Antigamente os cachorros eram praticamente todos iguais e não tinham esse tratamento especial de hoje (nem todos). Não existiam lojas de Pet Shop e eram raros os veterinários para cuidá-los. Hoje, muitos têm até psicólogos, terapeutas e são melhores tratados que milhares de humanos. No entanto, os cachorros de rua continuam por aí abandonados e ao relento, mas se livraram das carrocinhas malvadas que eram um tormento e chororô.

Tem ainda o cachorro do rico e do pobre, o nordestino e o valentão feroz. Um dia essa cachorrada resolveu se reunir para bater aquele papo sério e contar os seus problemas, vantagens e histórias, como ocorre entre humanos, inclusive crianças, jovens e adultos, uns mais abastados e outros da pobreza. Cachorro também tem divisão de classes e é até marxista comunista.

No encontro, o primeiro a abrir a boca foi o cachorrinho (a) de madama e soltou seu escárnio e desprezo com seus irmãos de rua. Com toda aquela etiqueta e pose de privilegiado foi logo falando.

– Vocês vivem por aí sujos, pulguentos, comendo restos e sobras de comidas que dão, dormindo nas calçadas, marquises e no frio, fazendo suas “vergonhices” trepando até em público. Levam até chutes e pontapés desses brutos. Muitas vezes são até envenenados por importunações.

– Eu tenho casa confortável, como do bom e do melhor, vestido (a), sou vacinado, tenho meu veterinário e a madama me faz aquele carinho gostoso que excita até meu pingolinho. Ela toma banho nu comigo que me deixa doidão. Sou chamado de filho e que faço parte da família. O dono também faz aquele chamego e tem mais: tenho nome de gente famosa, de filósofo, poeta e celebridades. Ah, ganho festa de aniversário com bolos, decoração, velas, presentes e parabéns.

O cachorro (a) rico metido a besta esnobou o quanto pode, mas saiu de lá um vira lata peduro atrevido e outros amigos e começaram a jogar duro contra o serelepe boçal de raça estrangeirada de nomes complicados.

– Vocês não passam de uns manipulados objetos, brinquedos de diversão nas mãos dessas peruas e babacas da elite nojenta.

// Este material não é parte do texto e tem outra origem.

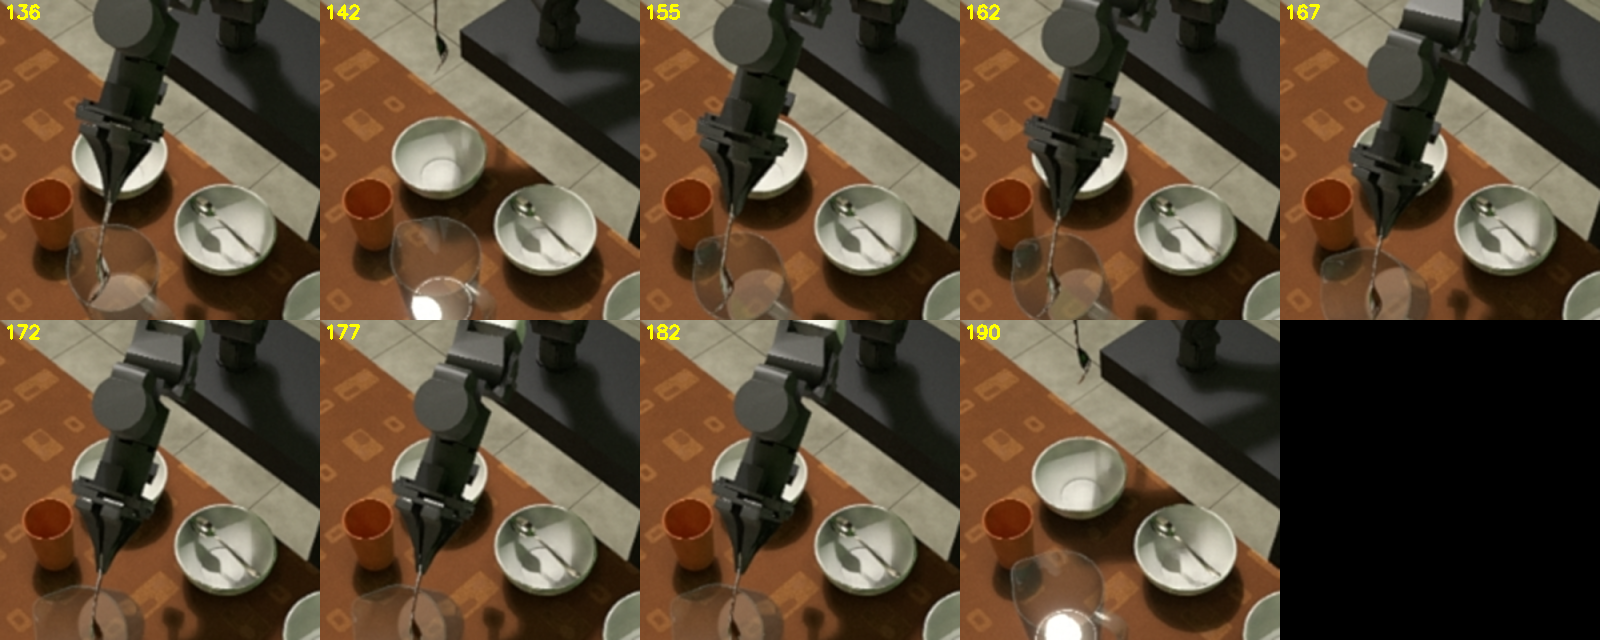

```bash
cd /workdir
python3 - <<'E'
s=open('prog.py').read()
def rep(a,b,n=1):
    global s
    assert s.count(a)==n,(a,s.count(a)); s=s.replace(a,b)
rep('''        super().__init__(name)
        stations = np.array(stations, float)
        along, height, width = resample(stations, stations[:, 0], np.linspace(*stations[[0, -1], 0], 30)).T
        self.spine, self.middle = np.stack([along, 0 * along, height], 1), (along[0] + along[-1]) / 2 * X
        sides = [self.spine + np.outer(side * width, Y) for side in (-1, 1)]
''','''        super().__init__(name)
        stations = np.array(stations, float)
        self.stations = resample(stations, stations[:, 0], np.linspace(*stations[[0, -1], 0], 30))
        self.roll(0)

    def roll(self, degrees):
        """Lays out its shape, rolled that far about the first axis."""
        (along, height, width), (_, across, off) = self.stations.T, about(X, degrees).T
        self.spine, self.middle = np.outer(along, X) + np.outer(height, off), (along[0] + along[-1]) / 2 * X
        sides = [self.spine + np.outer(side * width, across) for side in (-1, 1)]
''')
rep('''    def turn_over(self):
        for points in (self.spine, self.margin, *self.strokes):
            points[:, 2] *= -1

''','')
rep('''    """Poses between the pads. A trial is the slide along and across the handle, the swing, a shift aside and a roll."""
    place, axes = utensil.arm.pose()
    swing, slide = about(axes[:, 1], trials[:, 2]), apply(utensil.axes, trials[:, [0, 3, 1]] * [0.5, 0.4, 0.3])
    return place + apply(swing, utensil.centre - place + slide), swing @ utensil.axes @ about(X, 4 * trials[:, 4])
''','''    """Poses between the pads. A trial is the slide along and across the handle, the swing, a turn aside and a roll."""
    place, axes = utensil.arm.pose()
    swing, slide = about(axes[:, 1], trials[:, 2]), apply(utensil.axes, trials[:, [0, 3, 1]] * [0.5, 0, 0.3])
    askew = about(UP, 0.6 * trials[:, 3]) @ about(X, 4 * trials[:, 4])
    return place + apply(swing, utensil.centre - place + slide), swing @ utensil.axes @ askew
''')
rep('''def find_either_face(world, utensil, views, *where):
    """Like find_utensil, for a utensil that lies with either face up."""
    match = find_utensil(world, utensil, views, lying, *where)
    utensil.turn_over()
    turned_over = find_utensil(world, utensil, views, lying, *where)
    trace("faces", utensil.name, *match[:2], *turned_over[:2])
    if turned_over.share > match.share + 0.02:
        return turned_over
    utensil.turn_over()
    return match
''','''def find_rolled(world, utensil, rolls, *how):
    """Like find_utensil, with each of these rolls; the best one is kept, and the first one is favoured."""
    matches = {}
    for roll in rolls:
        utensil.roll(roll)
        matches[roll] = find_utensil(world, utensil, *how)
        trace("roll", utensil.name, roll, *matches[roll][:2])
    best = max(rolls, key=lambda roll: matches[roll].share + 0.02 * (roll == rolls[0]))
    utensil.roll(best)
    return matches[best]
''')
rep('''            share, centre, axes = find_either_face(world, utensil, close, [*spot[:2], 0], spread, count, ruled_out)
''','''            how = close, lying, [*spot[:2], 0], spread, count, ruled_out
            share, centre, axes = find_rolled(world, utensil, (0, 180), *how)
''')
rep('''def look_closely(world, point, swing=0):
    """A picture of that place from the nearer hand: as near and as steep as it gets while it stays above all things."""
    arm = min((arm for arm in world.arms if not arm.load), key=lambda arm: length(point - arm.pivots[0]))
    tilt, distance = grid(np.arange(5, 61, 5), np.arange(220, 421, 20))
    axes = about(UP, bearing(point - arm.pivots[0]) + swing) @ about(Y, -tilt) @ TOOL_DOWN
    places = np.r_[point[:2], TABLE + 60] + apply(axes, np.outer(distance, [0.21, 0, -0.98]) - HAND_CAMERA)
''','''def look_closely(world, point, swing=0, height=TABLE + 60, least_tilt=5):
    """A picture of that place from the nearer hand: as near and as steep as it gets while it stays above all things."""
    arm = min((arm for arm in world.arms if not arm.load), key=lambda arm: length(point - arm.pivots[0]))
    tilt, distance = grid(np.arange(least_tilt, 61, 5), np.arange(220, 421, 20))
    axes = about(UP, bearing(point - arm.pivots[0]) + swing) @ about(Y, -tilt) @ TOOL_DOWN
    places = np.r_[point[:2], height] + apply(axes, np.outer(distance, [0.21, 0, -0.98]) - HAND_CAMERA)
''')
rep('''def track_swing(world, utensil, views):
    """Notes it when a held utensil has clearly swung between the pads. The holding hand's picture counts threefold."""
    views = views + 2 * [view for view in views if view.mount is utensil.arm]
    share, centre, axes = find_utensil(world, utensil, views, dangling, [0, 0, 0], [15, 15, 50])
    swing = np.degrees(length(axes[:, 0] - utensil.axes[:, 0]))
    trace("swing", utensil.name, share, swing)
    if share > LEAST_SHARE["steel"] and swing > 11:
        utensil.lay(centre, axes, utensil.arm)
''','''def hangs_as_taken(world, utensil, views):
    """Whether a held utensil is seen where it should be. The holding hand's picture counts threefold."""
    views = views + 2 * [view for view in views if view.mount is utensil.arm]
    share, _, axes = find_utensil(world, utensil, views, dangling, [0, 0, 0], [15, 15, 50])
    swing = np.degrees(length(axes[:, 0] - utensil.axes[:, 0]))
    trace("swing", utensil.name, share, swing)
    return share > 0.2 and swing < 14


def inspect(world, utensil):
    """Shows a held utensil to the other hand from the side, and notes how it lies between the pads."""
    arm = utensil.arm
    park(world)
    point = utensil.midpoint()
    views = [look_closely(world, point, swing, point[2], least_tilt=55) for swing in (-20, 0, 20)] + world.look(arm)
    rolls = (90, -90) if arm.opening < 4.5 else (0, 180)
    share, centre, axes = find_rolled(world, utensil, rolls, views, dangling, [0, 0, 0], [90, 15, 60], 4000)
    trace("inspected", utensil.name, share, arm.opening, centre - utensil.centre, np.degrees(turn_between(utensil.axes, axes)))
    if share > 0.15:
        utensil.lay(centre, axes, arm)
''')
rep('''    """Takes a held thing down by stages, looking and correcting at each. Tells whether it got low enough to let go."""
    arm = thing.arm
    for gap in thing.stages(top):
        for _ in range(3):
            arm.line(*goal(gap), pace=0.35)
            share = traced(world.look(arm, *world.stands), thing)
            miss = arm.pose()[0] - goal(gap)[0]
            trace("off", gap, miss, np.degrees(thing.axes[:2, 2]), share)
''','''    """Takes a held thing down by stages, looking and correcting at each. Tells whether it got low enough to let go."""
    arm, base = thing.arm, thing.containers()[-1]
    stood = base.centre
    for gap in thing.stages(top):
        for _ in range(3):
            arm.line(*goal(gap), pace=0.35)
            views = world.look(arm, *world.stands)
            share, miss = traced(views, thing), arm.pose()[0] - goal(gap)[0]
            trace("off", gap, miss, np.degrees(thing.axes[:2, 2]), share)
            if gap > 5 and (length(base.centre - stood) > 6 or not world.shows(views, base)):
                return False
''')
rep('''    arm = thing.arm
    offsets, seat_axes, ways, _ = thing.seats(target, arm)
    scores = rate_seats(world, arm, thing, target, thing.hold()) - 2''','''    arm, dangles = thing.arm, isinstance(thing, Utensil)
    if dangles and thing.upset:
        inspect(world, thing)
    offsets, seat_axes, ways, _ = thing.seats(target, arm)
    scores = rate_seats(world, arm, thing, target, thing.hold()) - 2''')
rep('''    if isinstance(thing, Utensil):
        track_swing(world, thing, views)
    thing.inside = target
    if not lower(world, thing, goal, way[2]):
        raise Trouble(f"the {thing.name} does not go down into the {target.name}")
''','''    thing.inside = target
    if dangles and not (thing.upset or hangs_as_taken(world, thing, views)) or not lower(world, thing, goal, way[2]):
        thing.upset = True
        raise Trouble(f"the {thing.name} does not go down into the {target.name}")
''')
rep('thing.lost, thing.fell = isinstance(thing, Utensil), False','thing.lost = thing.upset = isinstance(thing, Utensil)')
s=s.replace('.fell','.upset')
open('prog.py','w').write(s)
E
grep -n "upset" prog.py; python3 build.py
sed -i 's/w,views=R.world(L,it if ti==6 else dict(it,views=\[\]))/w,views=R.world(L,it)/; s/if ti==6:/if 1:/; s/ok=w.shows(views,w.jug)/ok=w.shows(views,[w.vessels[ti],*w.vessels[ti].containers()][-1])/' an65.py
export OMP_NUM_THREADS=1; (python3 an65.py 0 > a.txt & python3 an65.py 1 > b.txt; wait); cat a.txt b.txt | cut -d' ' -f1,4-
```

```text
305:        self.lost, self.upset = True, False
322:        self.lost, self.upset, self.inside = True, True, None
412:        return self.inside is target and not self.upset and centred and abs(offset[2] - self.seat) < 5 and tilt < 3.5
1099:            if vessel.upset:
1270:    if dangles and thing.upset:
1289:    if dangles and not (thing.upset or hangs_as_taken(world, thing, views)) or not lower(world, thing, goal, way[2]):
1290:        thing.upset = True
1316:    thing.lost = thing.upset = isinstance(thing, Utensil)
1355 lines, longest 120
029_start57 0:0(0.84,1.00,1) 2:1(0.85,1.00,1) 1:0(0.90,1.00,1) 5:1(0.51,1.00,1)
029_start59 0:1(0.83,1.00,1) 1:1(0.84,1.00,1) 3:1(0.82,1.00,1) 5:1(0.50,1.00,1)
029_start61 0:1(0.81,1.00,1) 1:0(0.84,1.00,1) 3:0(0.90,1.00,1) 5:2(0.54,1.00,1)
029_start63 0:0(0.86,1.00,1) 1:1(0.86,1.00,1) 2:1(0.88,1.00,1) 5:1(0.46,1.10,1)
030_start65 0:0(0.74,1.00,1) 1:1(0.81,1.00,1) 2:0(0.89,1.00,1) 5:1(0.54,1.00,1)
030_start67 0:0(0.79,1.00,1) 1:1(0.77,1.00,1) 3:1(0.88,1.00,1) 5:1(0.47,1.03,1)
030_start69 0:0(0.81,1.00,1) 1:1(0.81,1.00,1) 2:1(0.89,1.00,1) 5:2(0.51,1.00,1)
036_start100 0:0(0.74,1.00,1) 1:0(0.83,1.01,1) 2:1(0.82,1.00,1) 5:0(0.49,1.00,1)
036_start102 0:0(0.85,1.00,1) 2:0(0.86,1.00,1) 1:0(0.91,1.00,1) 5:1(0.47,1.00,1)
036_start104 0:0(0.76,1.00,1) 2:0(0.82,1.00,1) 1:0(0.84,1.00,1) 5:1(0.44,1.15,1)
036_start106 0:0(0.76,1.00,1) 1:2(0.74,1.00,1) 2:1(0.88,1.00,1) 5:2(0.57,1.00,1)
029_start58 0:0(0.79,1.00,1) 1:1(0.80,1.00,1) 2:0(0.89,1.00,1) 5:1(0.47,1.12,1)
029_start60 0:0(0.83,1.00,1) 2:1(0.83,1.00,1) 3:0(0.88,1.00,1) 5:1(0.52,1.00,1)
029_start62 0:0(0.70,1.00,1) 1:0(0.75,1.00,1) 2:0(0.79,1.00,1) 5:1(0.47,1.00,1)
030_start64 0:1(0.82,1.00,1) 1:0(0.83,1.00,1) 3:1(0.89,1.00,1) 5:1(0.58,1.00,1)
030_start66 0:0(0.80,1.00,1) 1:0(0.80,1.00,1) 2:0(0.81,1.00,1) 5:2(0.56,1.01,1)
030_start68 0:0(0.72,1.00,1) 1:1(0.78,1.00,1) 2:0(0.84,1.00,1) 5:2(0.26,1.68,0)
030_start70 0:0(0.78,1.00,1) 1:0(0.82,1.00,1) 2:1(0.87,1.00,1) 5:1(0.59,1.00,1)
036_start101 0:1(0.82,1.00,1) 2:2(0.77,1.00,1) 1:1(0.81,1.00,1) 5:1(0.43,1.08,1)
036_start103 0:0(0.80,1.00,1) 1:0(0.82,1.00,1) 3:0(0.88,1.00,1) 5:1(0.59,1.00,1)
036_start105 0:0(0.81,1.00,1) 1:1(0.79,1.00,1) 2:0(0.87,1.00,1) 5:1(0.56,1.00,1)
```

São usados para pura diversão. Sua turma não tem liberdade de correr ruas e avenidas, não sabe se virar para sobreviver e nunca aprendeu atravessar uma rua na faixa certa, sem ser atropelado pelos carros.

Do grupo apareceu outro e disse mais umas boas de olho em riste fazendo tremer os intrometidos. Jogou duro! Como diz no popular, soltou os cachorros nos riquinhos perfumados.

– Experimentam sair por aí pelas cidades e logo serão mortos e massacrados. Vocês só sabem viver em apartamentos ou casas fechadas entre quatro paredes com horário marcado para sair para cagar e mijar fora. Nem têm o direito de transar com o parceiro ou a parceira que quer. O casamento e combinado. Aqui nossa comunidade é socialista onde um ajuda o outro e andamos em bando. A nossa prosa é bem mais interessante que essa conversa mole e fresca de burguês.

No meio da fuzarca, entrou outro de uma raça diferente esquisita e começou aquele bate boca acirrado. Pura baixaria! Os vira-latas chegaram juntos e encararam com dentes cerrados, com intenção de bater forte e partir para a briga. Foi aquela algazarra, e os mauricinhos e patricinhas murcharam as orelhas.

O cachorro nordestino, como cabra da peste, não deixou por menos com uma peixeira do lado.

– Qual é! Quer encarar? Vocês nem sabem nem o que é fome e ser retirante de lugar em lugar. Nosso couro é duro como de jacaré e somos bons de porrada, arretados e não temos medo de fantasmas. Sabemos caçar e já andamos até no cangaço. Botou para quebrar.

Nisso, entraram dois valentões, um rottweiler e outro pit bull, daqueles tipos guarda-costas e leões de chácaras, rosnando como feras selvagens com garras dentárias de estranguladores.

– Ei, vocês todos aí, vamos acabar com essa putaria, com essa pouca vergonha, coisa de cachorrada. Melhor ir circulando cada um para seus lugares, bando de fanfarrões! Querem apanhar?

Interessante! Em nossa sociedade brasileira acontecem coisas semelhantes no aspecto social e comportamental humano. Os mais fortes de poder são os que mandam e obedecem quem tem juízo.